Additional snapshots of the LIG and transient simulations would allow analyses of the temporal complexity of the LIG. Existing LIG compilations of temperature (e.g. Capron et al. 2017; Hoffman et al. 2017) should be extended to cover data-scarce areas of the globe, i.e. the Southern Hemisphere and e.g. the Indian and Pacific Oceans. Available terrestrial records often reflect the so-called LIG temperature optimum, which was not globally synchronous, and can hardly be associated with specific time slices during the LIG. Transient simulations would enable an integrated approach for addressing the model-to-proxy mismatch potentially due to chronological inaccuracy and bias of proxy records, and allow application of data assimilation methods. Continued development of sea-ice and hydroclimate reconstructions would provide additional metrics for comparison to model simulations.

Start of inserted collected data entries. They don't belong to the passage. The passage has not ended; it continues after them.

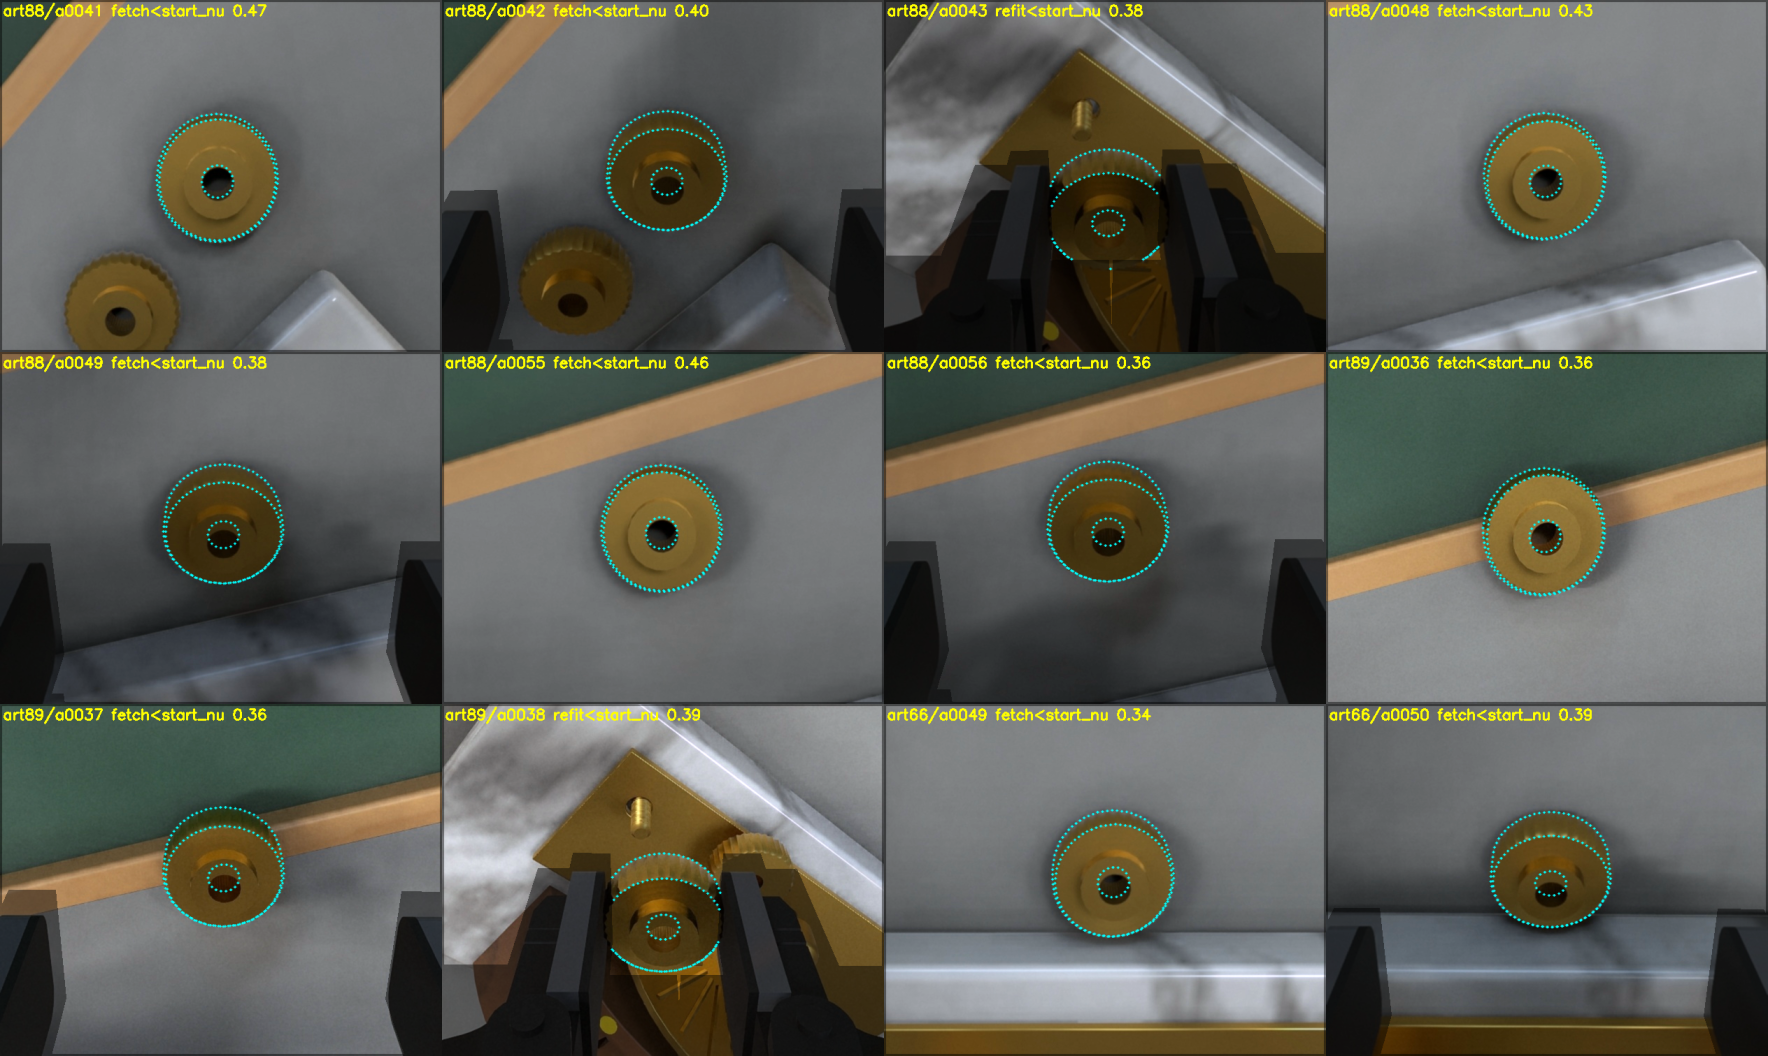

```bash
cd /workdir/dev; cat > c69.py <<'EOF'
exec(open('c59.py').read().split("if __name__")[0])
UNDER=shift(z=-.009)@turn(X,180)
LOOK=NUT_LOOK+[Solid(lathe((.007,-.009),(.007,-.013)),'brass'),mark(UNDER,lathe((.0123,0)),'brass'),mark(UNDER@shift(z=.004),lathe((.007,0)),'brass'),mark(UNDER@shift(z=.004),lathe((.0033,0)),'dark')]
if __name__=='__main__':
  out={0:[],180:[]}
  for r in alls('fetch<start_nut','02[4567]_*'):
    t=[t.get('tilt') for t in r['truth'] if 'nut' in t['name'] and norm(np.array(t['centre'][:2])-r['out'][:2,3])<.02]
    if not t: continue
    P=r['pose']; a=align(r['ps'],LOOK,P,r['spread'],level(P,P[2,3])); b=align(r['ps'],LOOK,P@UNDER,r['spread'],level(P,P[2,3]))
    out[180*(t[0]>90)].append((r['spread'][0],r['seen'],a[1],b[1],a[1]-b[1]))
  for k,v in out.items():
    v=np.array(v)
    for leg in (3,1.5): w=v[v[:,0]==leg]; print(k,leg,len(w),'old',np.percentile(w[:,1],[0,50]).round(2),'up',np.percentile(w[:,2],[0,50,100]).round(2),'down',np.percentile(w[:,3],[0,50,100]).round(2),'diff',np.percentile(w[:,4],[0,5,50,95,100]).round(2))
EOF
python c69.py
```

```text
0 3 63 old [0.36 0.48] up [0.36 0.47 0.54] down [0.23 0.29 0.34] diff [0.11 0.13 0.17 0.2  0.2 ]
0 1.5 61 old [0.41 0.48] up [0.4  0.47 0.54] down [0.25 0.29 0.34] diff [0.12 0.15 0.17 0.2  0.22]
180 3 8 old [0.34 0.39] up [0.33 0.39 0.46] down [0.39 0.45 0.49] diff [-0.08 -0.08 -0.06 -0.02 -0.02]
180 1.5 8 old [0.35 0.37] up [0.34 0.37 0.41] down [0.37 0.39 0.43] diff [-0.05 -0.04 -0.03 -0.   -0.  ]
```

Modeling the transition into the LIG from Termination 2 is required to understand how changes in climate and ice sheets during the preceding penultimate deglaciation (see Ivanovic et al. this issue) influenced the early LIG, e.g. the overshoot in Antarctic surface temperatures and atmospheric carbon dioxide, as well as possibly the collapse of the West Antarctic ice sheet early in the LIG. Modeling the late part of the LIG will be an important test of the ability of models to simulate the glacial inception. Other opportunities include using data and fully coupled climate-ice sheet models for simulating the transition into, during, and out of the LIG, to evaluate the feedbacks among the atmosphere, ocean, sea ice, biosphere, and ice sheets. In addition, coordination of an integrated model–data project of the earlier Marine Isotope Stage 11 interglacial would allow evaluation of the sensitivity of the Greenland ice sheet to warmth, which was more muted but lasted longer than at the LIG.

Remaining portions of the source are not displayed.